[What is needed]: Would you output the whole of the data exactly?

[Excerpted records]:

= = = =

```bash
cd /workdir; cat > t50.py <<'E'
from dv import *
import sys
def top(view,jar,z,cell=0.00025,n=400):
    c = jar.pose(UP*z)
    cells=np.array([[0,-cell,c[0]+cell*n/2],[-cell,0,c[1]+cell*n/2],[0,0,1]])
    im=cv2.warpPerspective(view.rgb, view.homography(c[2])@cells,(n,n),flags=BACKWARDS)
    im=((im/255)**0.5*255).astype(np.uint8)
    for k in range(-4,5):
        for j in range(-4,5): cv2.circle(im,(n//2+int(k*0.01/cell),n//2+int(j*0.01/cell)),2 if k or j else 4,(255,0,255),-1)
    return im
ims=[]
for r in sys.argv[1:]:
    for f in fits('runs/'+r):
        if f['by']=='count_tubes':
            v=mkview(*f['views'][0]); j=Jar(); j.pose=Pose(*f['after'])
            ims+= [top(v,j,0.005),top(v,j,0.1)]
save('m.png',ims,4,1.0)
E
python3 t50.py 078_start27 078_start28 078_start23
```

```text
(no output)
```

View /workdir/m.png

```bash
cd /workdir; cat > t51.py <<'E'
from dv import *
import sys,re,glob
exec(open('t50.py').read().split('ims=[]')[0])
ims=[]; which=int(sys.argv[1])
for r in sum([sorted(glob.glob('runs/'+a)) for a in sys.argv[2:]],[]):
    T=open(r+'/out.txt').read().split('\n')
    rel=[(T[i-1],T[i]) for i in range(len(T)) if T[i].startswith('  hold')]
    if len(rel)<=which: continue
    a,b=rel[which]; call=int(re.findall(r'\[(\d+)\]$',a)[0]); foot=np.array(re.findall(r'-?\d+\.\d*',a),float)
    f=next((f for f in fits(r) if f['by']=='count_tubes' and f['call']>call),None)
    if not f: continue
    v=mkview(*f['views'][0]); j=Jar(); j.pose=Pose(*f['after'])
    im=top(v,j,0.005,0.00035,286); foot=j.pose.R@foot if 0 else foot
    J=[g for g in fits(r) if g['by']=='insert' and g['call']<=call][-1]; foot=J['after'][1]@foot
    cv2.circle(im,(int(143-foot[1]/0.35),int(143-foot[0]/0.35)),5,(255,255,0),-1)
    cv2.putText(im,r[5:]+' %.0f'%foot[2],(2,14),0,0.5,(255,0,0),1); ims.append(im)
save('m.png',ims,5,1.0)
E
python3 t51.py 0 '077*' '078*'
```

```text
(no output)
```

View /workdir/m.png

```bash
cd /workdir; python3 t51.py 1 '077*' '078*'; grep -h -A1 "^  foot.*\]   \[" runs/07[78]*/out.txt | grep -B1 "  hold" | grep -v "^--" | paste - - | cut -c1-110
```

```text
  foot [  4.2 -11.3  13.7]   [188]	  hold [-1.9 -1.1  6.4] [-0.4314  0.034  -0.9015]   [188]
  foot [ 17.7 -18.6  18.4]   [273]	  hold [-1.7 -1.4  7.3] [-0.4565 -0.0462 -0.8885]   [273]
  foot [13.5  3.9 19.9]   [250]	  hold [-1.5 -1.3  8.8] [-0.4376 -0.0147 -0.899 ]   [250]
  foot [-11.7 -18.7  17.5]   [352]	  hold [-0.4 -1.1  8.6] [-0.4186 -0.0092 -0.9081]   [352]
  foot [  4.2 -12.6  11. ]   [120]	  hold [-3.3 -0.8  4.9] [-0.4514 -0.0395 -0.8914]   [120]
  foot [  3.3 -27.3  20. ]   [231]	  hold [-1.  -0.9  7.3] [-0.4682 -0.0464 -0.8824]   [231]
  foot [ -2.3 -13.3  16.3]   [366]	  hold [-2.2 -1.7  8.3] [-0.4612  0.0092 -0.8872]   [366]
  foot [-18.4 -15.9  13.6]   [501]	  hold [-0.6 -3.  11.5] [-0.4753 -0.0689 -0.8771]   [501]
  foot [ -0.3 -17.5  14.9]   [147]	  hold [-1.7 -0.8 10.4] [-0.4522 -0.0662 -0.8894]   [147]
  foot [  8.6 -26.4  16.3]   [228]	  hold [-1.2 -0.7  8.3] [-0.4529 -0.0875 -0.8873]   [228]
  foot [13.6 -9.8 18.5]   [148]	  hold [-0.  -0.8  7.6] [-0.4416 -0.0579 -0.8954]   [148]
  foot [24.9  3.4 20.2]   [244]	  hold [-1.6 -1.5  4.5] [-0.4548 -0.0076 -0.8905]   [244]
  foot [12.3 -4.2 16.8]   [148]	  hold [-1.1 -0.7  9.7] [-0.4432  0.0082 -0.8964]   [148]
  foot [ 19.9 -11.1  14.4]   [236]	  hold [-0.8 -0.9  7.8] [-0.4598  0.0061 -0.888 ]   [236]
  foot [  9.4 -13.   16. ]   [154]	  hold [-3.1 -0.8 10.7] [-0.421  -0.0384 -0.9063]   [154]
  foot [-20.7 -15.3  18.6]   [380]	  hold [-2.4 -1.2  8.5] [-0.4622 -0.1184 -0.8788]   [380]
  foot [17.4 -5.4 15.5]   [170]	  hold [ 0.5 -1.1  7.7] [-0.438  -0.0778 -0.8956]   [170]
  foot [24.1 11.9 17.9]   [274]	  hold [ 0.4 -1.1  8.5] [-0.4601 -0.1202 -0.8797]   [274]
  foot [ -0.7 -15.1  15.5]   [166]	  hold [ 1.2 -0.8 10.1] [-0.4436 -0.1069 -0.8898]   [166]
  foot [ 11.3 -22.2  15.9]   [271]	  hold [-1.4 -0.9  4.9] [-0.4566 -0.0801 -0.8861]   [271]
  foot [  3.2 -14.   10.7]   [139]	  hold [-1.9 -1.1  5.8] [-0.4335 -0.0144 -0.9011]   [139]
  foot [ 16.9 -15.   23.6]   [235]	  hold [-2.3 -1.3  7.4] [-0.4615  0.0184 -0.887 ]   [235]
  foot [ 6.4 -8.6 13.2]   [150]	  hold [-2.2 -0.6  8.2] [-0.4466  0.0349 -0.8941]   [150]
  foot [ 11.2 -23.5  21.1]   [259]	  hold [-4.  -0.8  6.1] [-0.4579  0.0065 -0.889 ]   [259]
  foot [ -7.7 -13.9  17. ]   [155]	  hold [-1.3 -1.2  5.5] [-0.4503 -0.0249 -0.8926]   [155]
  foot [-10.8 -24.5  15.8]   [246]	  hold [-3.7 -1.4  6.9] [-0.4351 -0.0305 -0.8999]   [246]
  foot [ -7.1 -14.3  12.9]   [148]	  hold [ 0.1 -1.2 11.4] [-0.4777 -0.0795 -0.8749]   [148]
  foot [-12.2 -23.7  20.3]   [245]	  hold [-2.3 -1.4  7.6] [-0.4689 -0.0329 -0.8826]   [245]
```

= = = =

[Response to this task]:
```bash
cd /workdir; cat > t50.py <<'E'
from dv import *
import sys
def top(view,jar,z,cell=0.00025,n=400):
    c = jar.pose(UP*z)
    cells=np.array([[0,-cell,c[0]+cell*n/2],[-cell,0,c[1]+cell*n/2],[0,0,1]])
    im=cv2.warpPerspective(view.rgb, view.homography(c[2])@cells,(n,n),flags=BACKWARDS)
    im=((im/255)**0.5*255).astype(np.uint8)
    for k in range(-4,5):
        for j in range(-4,5): cv2.circle(im,(n//2+int(k*0.01/cell),n//2+int(j*0.01/cell)),2 if k or j else 4,(255,0,255),-1)
    return im
ims=[]
for r in sys.argv[1:]:
    for f in fits('runs/'+r):
        if f['by']=='count_tubes':
            v=mkview(*f['views'][0]); j=Jar(); j.pose=Pose(*f['after'])
            ims+= [top(v,j,0.005),top(v,j,0.1)]
save('m.png',ims,4,1.0)
E
python3 t50.py 078_start27 078_start28 078_start23
```

```text
(no output)
```

View /workdir/m.png

```bash
cd /workdir; cat > t51.py <<'E'
from dv import *
import sys,re,glob
exec(open('t50.py').read().split('ims=[]')[0])
ims=[]; which=int(sys.argv[1])
for r in sum([sorted(glob.glob('runs/'+a)) for a in sys.argv[2:]],[]):
    T=open(r+'/out.txt').read().split('\n')
    rel=[(T[i-1],T[i]) for i in range(len(T)) if T[i].startswith('  hold')]
    if len(rel)<=which: continue
    a,b=rel[which]; call=int(re.findall(r'\[(\d+)\]$',a)[0]); foot=np.array(re.findall(r'-?\d+\.\d*',a),float)
    f=next((f for f in fits(r) if f['by']=='count_tubes' and f['call']>call),None)
    if not f: continue
    v=mkview(*f['views'][0]); j=Jar(); j.pose=Pose(*f['after'])
    im=top(v,j,0.005,0.00035,286); foot=j.pose.R@foot if 0 else foot
    J=[g for g in fits(r) if g['by']=='insert' and g['call']<=call][-1]; foot=J['after'][1]@foot
    cv2.circle(im,(int(143-foot[1]/0.35),int(143-foot[0]/0.35)),5,(255,255,0),-1)
    cv2.putText(im,r[5:]+' %.0f'%foot[2],(2,14),0,0.5,(255,0,0),1); ims.append(im)
save('m.png',ims,5,1.0)
E
python3 t51.py 0 '077*' '078*'
```

```text
(no output)
```

View /workdir/m.png

```bash
cd /workdir; python3 t51.py 1 '077*' '078*'; grep -h -A1 "^  foot.*\]   \[" runs/07[78]*/out.txt | grep -B1 "  hold" | grep -v "^--" | paste - - | cut -c1-110
```

```text
  foot [  4.2 -11.3  13.7]   [188]	  hold [-1.9 -1.1  6.4] [-0.4314  0.034  -0.9015]   [188]
  foot [ 17.7 -18.6  18.4]   [273]	  hold [-1.7 -1.4  7.3] [-0.4565 -0.0462 -0.8885]   [273]
  foot [13.5  3.9 19.9]   [250]	  hold [-1.5 -1.3  8.8] [-0.4376 -0.0147 -0.899 ]   [250]
  foot [-11.7 -18.7  17.5]   [352]	  hold [-0.4 -1.1  8.6] [-0.4186 -0.0092 -0.9081]   [352]
  foot [  4.2 -12.6  11. ]   [120]	  hold [-3.3 -0.8  4.9] [-0.4514 -0.0395 -0.8914]   [120]
  foot [  3.3 -27.3  20. ]   [231]	  hold [-1.  -0.9  7.3] [-0.4682 -0.0464 -0.8824]   [231]
  foot [ -2.3 -13.3  16.3]   [366]	  hold [-2.2 -1.7  8.3] [-0.4612  0.0092 -0.8872]   [366]
  foot [-18.4 -15.9  13.6]   [501]	  hold [-0.6 -3.  11.5] [-0.4753 -0.0689 -0.8771]   [501]
  foot [ -0.3 -17.5  14.9]   [147]	  hold [-1.7 -0.8 10.4] [-0.4522 -0.0662 -0.8894]   [147]
  foot [  8.6 -26.4  16.3]   [228]	  hold [-1.2 -0.7  8.3] [-0.4529 -0.0875 -0.8873]   [228]
  foot [13.6 -9.8 18.5]   [148]	  hold [-0.  -0.8  7.6] [-0.4416 -0.0579 -0.8954]   [148]
  foot [24.9  3.4 20.2]   [244]	  hold [-1.6 -1.5  4.5] [-0.4548 -0.0076 -0.8905]   [244]
  foot [12.3 -4.2 16.8]   [148]	  hold [-1.1 -0.7  9.7] [-0.4432  0.0082 -0.8964]   [148]
  foot [ 19.9 -11.1  14.4]   [236]	  hold [-0.8 -0.9  7.8] [-0.4598  0.0061 -0.888 ]   [236]
  foot [  9.4 -13.   16. ]   [154]	  hold [-3.1 -0.8 10.7] [-0.421  -0.0384 -0.9063]   [154]
  foot [-20.7 -15.3  18.6]   [380]	  hold [-2.4 -1.2  8.5] [-0.4622 -0.1184 -0.8788]   [380]
  foot [17.4 -5.4 15.5]   [170]	  hold [ 0.5 -1.1  7.7] [-0.438  -0.0778 -0.8956]   [170]
  foot [24.1 11.9 17.9]   [274]	  hold [ 0.4 -1.1  8.5] [-0.4601 -0.1202 -0.8797]   [274]
  foot [ -0.7 -15.1  15.5]   [166]	  hold [ 1.2 -0.8 10.1] [-0.4436 -0.1069 -0.8898]   [166]
  foot [ 11.3 -22.2  15.9]   [271]	  hold [-1.4 -0.9  4.9] [-0.4566 -0.0801 -0.8861]   [271]
  foot [  3.2 -14.   10.7]   [139]	  hold [-1.9 -1.1  5.8] [-0.4335 -0.0144 -0.9011]   [139]
  foot [ 16.9 -15.   23.6]   [235]	  hold [-2.3 -1.3  7.4] [-0.4615  0.0184 -0.887 ]   [235]
  foot [ 6.4 -8.6 13.2]   [150]	  hold [-2.2 -0.6  8.2] [-0.4466  0.0349 -0.8941]   [150]
  foot [ 11.2 -23.5  21.1]   [259]	  hold [-4.  -0.8  6.1] [-0.4579  0.0065 -0.889 ]   [259]
  foot [ -7.7 -13.9  17. ]   [155]	  hold [-1.3 -1.2  5.5] [-0.4503 -0.0249 -0.8926]   [155]
  foot [-10.8 -24.5  15.8]   [246]	  hold [-3.7 -1.4  6.9] [-0.4351 -0.0305 -0.8999]   [246]
  foot [ -7.1 -14.3  12.9]   [148]	  hold [ 0.1 -1.2 11.4] [-0.4777 -0.0795 -0.8749]   [148]
  foot [-12.2 -23.7  20.3]   [245]	  hold [-2.3 -1.4  7.6] [-0.4689 -0.0329 -0.8826]   [245]
```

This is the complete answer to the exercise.